Siedepunkt. – In dieser Hinsicht ist Tabarié's Methode unter den
bekannten unstreitig die beste; jeder Physiker weiß, wie schwierig der Siedepunkt
genau zu bestimmen ist; daß der Dampf sich überhitzen und sogar das in die
Flüssigkeit gesenkte Thermometer sich je nach dem Fall mehrere Grade über dem
wirklichen Siedepunkt erhalten kann, was für jeden weiteren Temperaturgrad einen
Irrthum von ungefähr 4 alkoholometrischen Graden veranlaßt. Auch müßten bei dieser
Methode die Veränderungen des Barometerstandes berücksichtigt werden.
Vorzüge des neuen Verfahrens.
Das von mir vorgeschlagene, auf der Ausdehnung beruhende Verfahren ist für geistige
Flüssigkeiten jeden Grades, sowie für Weine gleich anwendbar; denn die Salze, sowie
die aufgelösten oder suspendirten Pflanzenstoffe, welche sich zugleich mit dem
Wasser und Alkohol bilden, sind ohne merklichen Einfluß auf das Resultat, weil alle
Auflösungen in Wasser sich innerhalb der von mir gewählten Temperaturgränzen gerade
so ausdehnen wie das Wasser selbst. Eine Beimischung ausdehnbarerer Flüssigkeiten, als der Alkohol
ist, hat man nicht zu befürchten, da sie alle theurer als der Weingeist sind und
sich überdieß durch ihren eigenthümlichen Geruch oder Geschmack verrathen würden.

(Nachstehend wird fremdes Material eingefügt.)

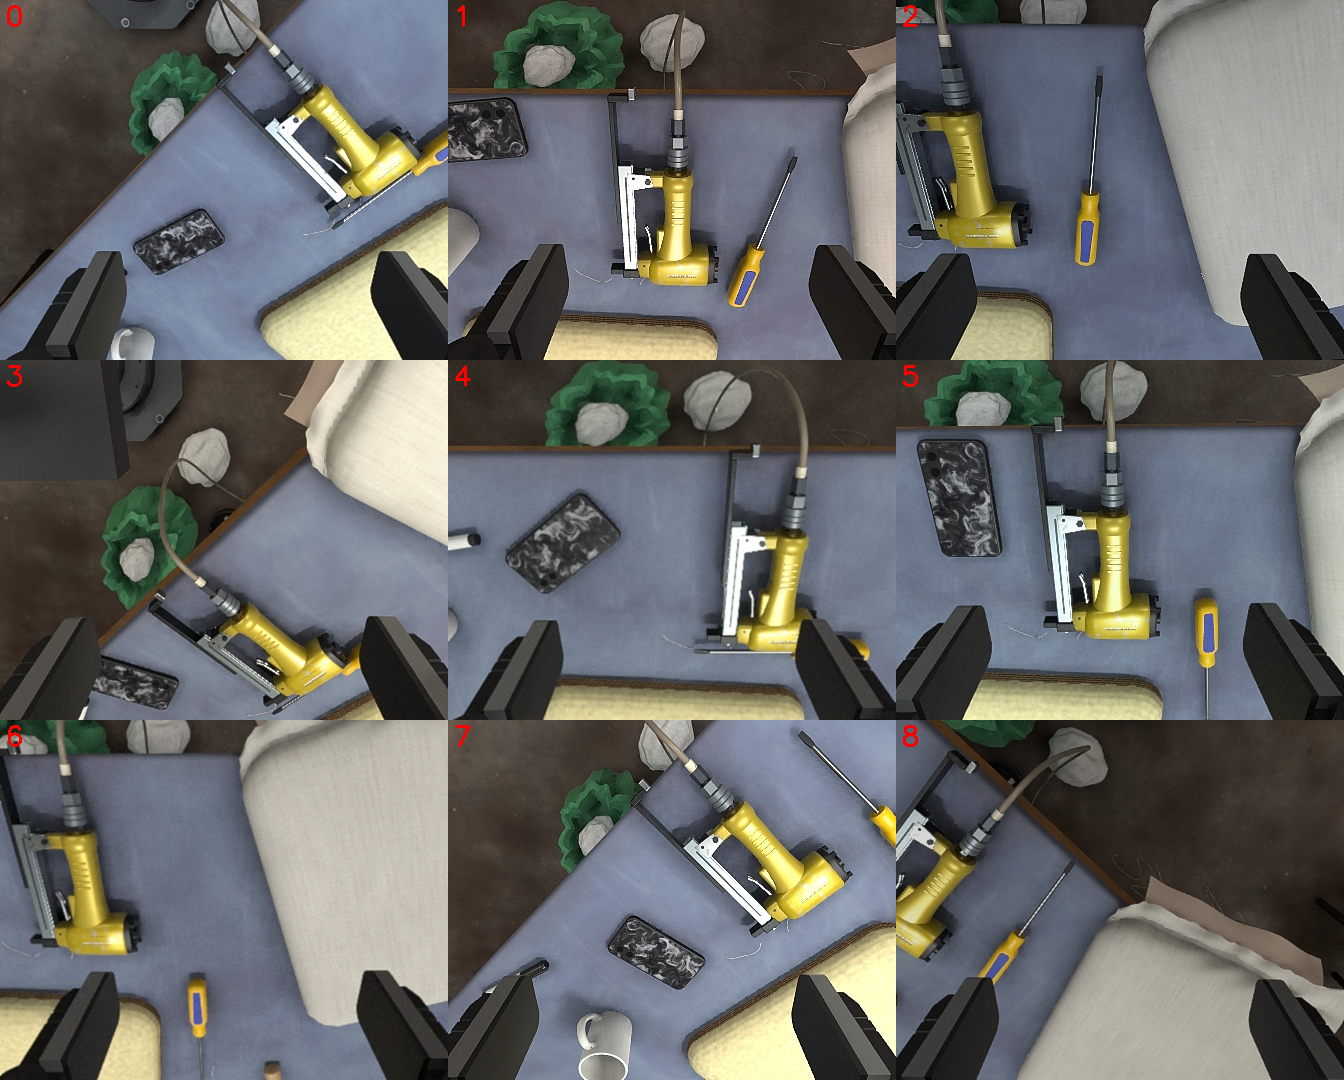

Minder ausdehnbare Körper als das Wasser, wenn es solche gibt, würden sich in
gleichem Falle befinden.
Ich wählte die anfängliche Temperatur von 25° C., weil man im Sommer überall
Wasser findet, das noch kälter ist.
Die Endtemperatur von 50° C. wählte ich um Verdunstungen zu vermeiden, die den
Grad vermindern könnten, wenn der Siedepunkt der Flüssigkeit von dieser Temperatur
zu wenig entfernt wäre; der Spielraum von 25° ist hinreichend. Ferner lassen
sich diese beiden Temperaturen sehr leicht unterhalten, wenn das Wassergefäß
ungefähr 1 Liter faßt und man, nachdem der Grad erreicht ist, eine Weingeistlampe
unter das Wassergefäß stellt. Die das Instrument tragende Platte dient zum Umrühren
des Wassers, damit die Temperatur desselben überall gleichförmig bleibt.